Recognizing this, Minnesota has already passed a law requiring that petrodiesel fuel sold in the state shall include 2% bio effective in 2005.3 At least one OE suggests blending no more than 5% pending further tests, and the biodiesel industry will likely lobby for a nationwide 5% mandate. There are reportedly over 100 major fleets operating on B-20; 75 are a part of the Federal Government.
Check out the many companies on the Internet supplying bio and synthetic fuels and blends to the marketplace for ICEs. One of the more promising “gas-to-liquids” (GTL) technologies, known as Fischer-Tropsch (FT) dates back to the ’20s and WWII.
More recently, thanks to processing breakthroughs, abundant natural gas (plus coal or other feedstocks) can reportedly now be economically converted into liquid F-T fuels.7 According to University of Kansas researchers, “Preliminary engine tests indicate that these [F-T] formulations are probably the best liquid fuel that has ever been recorded for use in a diesel engine.”8 Another company reportedly has developed a different GTL process for converting natural gas into various clean fuels, using physically smaller processing facilities.
It’s not a case of whether we will be using the alternatives to petroleum as discussed above, but when and to what degree. The reasons are compelling:
energy security, the cost of importing and defending oil interests, reduction of the trade deficit, renewable/sustainable supply, domestic economic development, global warming, etc.
We as automotive technicians, educators and industry partners have the opportunity (and challenge) of adapting to these alternative technologies.

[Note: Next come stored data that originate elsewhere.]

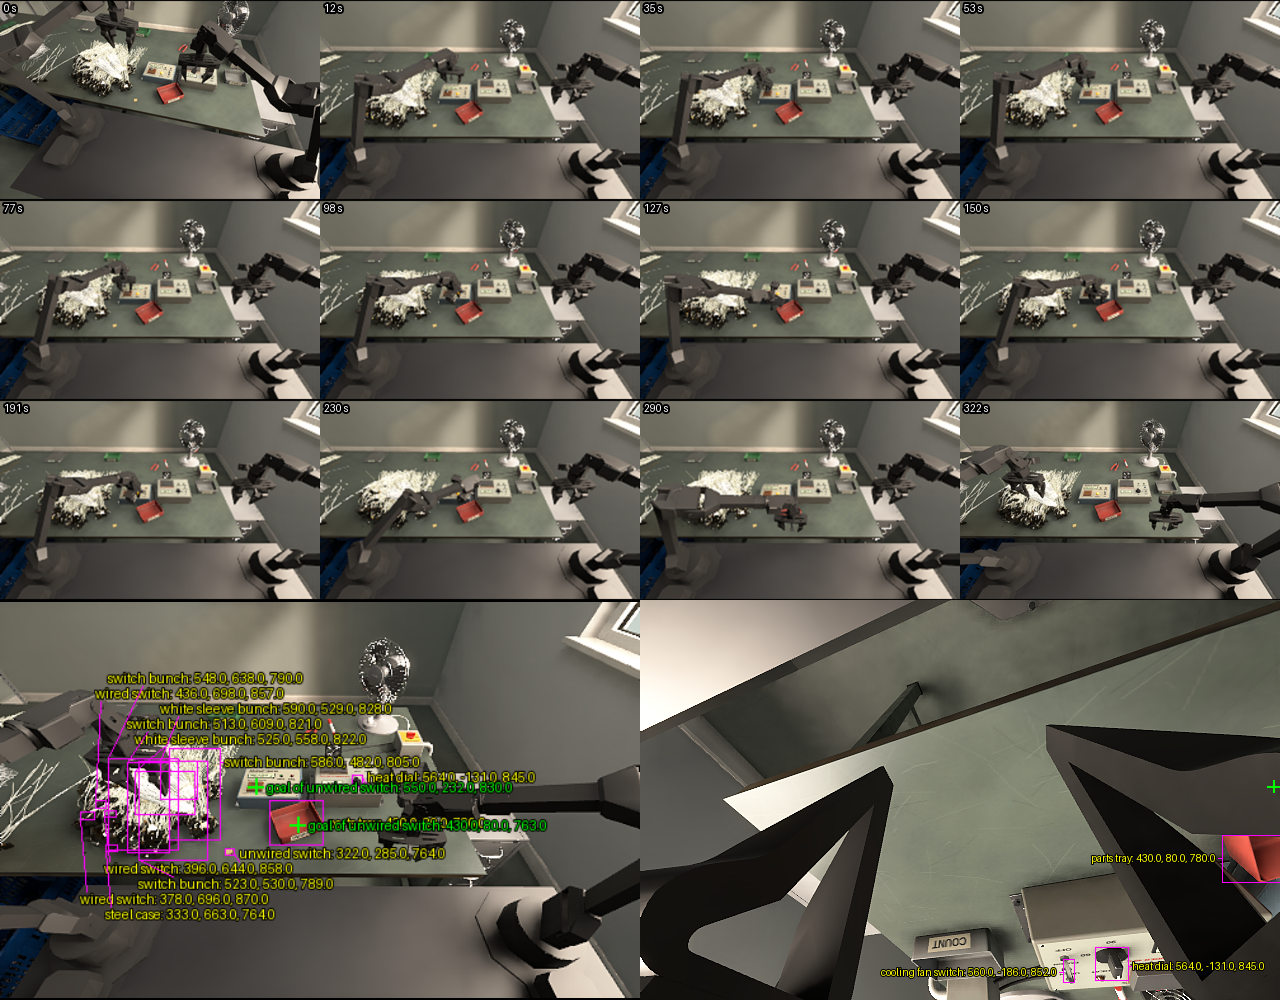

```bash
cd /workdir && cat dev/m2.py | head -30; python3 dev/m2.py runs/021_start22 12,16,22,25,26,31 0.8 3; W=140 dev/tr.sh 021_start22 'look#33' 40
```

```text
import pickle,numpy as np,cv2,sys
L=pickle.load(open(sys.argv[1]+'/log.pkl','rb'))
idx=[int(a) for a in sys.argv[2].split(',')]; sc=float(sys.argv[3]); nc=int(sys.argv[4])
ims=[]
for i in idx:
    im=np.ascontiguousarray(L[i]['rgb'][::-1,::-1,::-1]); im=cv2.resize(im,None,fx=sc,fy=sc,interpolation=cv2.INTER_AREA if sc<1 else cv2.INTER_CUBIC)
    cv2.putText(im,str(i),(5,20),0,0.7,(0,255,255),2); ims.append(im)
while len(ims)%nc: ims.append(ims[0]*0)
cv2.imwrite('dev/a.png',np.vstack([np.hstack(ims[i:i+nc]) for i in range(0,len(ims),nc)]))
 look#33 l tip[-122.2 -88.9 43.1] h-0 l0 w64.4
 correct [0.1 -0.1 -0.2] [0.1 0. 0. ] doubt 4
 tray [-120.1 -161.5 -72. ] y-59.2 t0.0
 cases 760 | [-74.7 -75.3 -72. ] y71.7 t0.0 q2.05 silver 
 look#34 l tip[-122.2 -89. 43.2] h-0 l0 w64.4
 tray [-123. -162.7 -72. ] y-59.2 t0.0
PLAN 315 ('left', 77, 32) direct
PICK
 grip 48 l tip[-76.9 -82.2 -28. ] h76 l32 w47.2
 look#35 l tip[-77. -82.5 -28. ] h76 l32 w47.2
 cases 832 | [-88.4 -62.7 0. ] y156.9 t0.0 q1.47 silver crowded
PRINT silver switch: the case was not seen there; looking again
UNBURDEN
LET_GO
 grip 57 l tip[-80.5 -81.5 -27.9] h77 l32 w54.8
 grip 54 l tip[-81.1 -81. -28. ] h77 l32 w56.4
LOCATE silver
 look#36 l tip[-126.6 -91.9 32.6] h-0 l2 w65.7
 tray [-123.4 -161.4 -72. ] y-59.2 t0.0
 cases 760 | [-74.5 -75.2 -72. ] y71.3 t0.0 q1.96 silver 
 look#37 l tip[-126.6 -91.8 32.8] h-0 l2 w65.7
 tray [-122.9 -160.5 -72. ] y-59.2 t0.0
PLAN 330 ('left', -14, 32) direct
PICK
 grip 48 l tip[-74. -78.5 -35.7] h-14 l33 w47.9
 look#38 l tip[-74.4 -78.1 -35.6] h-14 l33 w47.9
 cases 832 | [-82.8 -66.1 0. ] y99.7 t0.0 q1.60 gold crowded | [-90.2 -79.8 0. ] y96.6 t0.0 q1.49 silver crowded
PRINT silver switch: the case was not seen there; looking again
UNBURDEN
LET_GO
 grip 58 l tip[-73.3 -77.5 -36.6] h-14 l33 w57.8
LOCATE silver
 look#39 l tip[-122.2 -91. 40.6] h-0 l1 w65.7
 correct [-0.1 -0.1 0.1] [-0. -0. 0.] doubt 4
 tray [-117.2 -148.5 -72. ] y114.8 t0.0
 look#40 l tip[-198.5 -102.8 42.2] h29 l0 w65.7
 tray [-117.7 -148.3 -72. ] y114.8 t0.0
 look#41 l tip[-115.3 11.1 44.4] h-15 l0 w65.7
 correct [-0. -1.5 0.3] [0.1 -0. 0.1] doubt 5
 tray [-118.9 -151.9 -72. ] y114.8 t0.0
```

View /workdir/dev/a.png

The more we learn about how engineers—and policy makers—are introducing these alternative fuels into the petroleum mainstream, the better prepared we’ll be to discuss these new technologies with our family, friends, and customers.
Low Sulfur Diesel Fuel and It’s Implications
Since 1993, regulations limit sulfur content in petroleum diesel fuel for highway use to 500 parts per million (ppm) by weight.
Non-road diesel fuel sulfur ranges from 2500–5000 ppm and presently averages around 3000 ppm. We’ll see a substantial reduction of sulfur in on-road petrodiesel fuel to 15 ppm sulfur in 2006. Vehicle OEs support low sulfur diesel, stating it’s needed to make use of after treatment technologies and to pull ahead of advancing clean diesel technology. If sold here, the highly popular and fuel-efficient diesel automobiles selling in Europe could help us reduce oil consumption, but they cannot meet EPA restrictions without the use of low sulfur diesel.
Likewise, advanced technology diesel engines developed for the 80+ MPG Partnership for a New Generation of Vehicles (PNGV) rely on low-sulfur diesel, and could find their way into production autos. Unfortunately, it’s the sulfur in petrodiesel fuel that helps provide lubricity (lubricating qualities) for diesel injection system components, but removing sulfur by hydro-processing tends to reduce lubricity.
Without adequate lubricity, moving parts in the injection system will seize. Refiners are adding petroleum-based additives, but a 1–2% addition of biodiesel restores needed lubricity. SAE Standard J-2265 defines lubricity standards for diesel fuel used in North America.